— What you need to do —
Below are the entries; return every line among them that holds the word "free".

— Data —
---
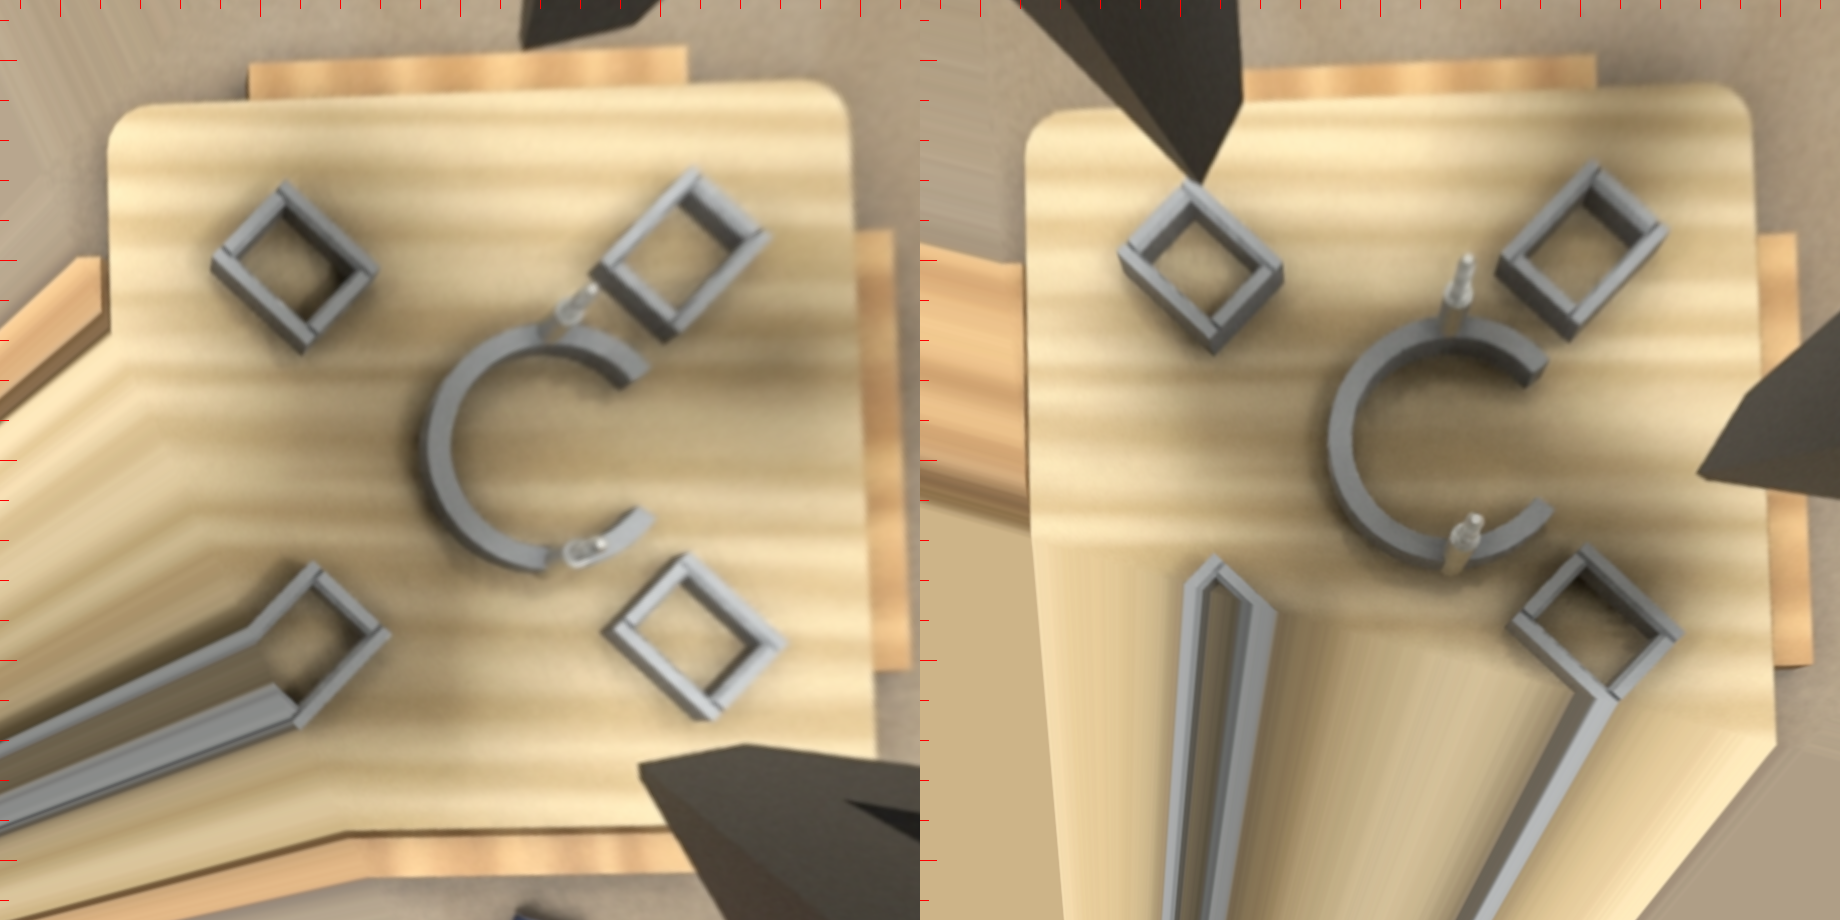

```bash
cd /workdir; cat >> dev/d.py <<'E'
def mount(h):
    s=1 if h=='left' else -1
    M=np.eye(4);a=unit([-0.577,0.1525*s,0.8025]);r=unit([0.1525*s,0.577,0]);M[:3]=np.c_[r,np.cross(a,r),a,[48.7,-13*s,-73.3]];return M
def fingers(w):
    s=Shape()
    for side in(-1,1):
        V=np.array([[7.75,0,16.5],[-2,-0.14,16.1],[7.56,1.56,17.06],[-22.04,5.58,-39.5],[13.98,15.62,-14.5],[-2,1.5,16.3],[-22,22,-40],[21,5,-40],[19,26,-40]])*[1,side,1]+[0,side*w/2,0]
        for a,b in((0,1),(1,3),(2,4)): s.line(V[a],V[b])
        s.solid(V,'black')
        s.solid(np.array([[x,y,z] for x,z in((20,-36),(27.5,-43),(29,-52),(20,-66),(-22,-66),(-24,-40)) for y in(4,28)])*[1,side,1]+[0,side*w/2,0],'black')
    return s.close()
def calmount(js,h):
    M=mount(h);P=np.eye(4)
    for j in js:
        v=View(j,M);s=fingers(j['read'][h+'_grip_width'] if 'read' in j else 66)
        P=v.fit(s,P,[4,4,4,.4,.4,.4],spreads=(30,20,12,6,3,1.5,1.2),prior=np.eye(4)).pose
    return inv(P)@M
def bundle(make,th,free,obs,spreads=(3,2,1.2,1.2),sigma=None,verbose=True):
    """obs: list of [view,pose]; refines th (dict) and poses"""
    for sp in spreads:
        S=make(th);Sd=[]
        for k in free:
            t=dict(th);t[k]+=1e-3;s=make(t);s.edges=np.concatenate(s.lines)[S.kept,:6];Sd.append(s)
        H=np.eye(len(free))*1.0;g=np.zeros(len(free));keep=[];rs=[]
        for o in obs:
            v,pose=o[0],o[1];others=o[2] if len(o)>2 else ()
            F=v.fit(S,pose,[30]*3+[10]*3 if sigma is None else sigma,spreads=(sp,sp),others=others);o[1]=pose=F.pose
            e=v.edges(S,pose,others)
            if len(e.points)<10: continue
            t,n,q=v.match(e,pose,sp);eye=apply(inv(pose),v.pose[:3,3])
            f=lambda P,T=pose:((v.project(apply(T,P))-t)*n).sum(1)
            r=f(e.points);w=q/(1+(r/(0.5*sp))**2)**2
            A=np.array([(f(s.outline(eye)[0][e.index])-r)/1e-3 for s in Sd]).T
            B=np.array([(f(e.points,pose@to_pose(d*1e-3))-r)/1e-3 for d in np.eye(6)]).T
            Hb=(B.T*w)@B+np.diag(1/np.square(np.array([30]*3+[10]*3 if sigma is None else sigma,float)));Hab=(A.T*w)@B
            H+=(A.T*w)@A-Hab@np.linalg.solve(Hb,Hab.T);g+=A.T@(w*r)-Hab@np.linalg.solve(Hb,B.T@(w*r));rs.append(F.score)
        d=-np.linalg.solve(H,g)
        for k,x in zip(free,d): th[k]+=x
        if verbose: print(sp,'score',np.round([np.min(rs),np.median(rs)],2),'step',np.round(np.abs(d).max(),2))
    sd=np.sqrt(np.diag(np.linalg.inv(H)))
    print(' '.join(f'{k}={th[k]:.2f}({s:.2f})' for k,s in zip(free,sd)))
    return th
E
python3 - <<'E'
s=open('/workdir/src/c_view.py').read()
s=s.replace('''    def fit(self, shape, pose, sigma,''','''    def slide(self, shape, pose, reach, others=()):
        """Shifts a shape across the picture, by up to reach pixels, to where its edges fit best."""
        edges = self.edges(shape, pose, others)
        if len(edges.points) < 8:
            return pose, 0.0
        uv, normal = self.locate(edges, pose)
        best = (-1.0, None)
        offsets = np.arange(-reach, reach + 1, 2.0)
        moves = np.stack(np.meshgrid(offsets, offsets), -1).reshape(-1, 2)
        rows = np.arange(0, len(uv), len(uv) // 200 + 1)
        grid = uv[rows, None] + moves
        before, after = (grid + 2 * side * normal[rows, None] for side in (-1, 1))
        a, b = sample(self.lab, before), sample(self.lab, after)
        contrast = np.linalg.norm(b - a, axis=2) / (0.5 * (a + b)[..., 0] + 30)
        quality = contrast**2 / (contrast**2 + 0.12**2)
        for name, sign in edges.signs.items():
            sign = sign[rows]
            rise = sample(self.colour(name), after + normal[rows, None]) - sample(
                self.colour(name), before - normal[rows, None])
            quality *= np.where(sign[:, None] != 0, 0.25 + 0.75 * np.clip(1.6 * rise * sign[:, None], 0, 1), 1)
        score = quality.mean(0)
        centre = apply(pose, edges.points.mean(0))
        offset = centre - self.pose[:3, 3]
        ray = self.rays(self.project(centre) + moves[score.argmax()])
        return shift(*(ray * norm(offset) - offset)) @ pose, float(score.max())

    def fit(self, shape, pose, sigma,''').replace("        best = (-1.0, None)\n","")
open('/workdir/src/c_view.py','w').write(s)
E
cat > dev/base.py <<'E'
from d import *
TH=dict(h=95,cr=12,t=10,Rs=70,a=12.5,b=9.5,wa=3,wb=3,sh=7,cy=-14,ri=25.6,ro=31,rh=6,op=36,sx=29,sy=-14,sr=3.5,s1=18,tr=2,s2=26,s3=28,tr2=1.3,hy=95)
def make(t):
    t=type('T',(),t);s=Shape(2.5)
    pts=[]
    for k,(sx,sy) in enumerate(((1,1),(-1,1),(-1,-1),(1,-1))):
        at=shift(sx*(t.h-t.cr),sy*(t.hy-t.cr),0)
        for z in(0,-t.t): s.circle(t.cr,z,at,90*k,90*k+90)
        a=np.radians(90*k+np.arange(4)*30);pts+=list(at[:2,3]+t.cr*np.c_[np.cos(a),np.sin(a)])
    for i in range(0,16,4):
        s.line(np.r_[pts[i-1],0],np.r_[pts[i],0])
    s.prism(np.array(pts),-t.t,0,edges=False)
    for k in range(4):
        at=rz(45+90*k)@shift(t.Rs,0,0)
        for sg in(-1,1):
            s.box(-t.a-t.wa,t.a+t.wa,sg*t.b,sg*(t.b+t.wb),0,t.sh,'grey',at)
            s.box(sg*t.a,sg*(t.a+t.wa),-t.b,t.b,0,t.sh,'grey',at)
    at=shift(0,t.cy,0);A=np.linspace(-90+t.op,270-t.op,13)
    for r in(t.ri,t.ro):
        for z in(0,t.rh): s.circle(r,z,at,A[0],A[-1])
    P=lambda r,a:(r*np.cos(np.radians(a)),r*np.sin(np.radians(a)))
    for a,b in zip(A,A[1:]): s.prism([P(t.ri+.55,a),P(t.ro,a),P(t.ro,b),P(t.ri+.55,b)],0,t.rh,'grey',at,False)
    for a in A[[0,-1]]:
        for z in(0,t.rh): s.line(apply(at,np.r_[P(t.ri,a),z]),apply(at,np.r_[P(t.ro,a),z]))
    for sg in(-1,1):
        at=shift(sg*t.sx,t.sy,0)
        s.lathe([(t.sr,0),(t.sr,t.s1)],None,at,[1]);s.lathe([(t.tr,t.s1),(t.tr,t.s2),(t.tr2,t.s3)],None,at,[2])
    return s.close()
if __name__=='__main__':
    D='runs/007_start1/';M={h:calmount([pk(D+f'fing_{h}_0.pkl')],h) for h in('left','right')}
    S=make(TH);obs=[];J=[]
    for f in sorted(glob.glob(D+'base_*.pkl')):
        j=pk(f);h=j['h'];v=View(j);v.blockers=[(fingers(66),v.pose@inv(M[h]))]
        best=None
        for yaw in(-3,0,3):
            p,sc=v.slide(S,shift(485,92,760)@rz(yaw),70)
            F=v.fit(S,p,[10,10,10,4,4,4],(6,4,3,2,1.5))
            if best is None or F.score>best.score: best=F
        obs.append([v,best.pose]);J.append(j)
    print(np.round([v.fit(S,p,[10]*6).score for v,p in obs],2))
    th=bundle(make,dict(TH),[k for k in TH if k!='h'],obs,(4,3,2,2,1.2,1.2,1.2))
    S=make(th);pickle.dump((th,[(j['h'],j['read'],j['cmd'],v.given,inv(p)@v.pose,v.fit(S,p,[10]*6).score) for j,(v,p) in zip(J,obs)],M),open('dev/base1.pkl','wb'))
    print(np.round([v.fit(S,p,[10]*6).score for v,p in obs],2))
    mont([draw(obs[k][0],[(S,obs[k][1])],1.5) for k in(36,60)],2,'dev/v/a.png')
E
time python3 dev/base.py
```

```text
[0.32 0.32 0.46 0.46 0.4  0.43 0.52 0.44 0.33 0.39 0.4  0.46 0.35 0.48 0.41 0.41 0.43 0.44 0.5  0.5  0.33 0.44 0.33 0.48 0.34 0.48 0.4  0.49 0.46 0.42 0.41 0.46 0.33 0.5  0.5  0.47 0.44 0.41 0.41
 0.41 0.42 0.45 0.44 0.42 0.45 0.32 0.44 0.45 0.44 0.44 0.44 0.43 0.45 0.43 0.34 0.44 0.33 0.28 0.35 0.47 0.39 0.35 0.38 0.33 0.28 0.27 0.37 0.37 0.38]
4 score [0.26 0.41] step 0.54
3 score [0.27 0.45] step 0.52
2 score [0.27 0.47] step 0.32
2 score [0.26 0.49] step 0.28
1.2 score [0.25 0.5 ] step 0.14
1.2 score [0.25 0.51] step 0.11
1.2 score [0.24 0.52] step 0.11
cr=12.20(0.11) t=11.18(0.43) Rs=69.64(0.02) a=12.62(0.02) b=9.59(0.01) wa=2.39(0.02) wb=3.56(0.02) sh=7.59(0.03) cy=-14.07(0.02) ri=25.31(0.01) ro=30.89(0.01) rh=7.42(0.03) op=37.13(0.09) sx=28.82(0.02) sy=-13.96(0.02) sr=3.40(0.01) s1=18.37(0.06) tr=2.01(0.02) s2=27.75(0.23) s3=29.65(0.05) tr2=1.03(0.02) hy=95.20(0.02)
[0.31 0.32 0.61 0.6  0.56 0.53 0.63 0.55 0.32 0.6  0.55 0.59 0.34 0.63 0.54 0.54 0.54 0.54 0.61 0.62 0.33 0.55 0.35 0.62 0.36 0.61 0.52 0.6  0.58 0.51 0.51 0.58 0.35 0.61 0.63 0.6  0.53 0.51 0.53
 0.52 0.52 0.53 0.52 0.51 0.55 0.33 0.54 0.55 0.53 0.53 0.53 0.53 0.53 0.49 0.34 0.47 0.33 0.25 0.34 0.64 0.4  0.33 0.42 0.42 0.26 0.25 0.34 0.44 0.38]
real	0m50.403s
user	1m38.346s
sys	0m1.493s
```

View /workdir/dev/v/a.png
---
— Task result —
def bundle(make,th,free,obs,spreads=(3,2,1.2,1.2),sigma=None,verbose=True):
        for k in free:
        H=np.eye(len(free))*1.0;g=np.zeros(len(free));keep=[];rs=[]
        for k,x in zip(free,d): th[k]+=x
    print(' '.join(f'{k}={th[k]:.2f}({s:.2f})' for k,s in zip(free,sd)))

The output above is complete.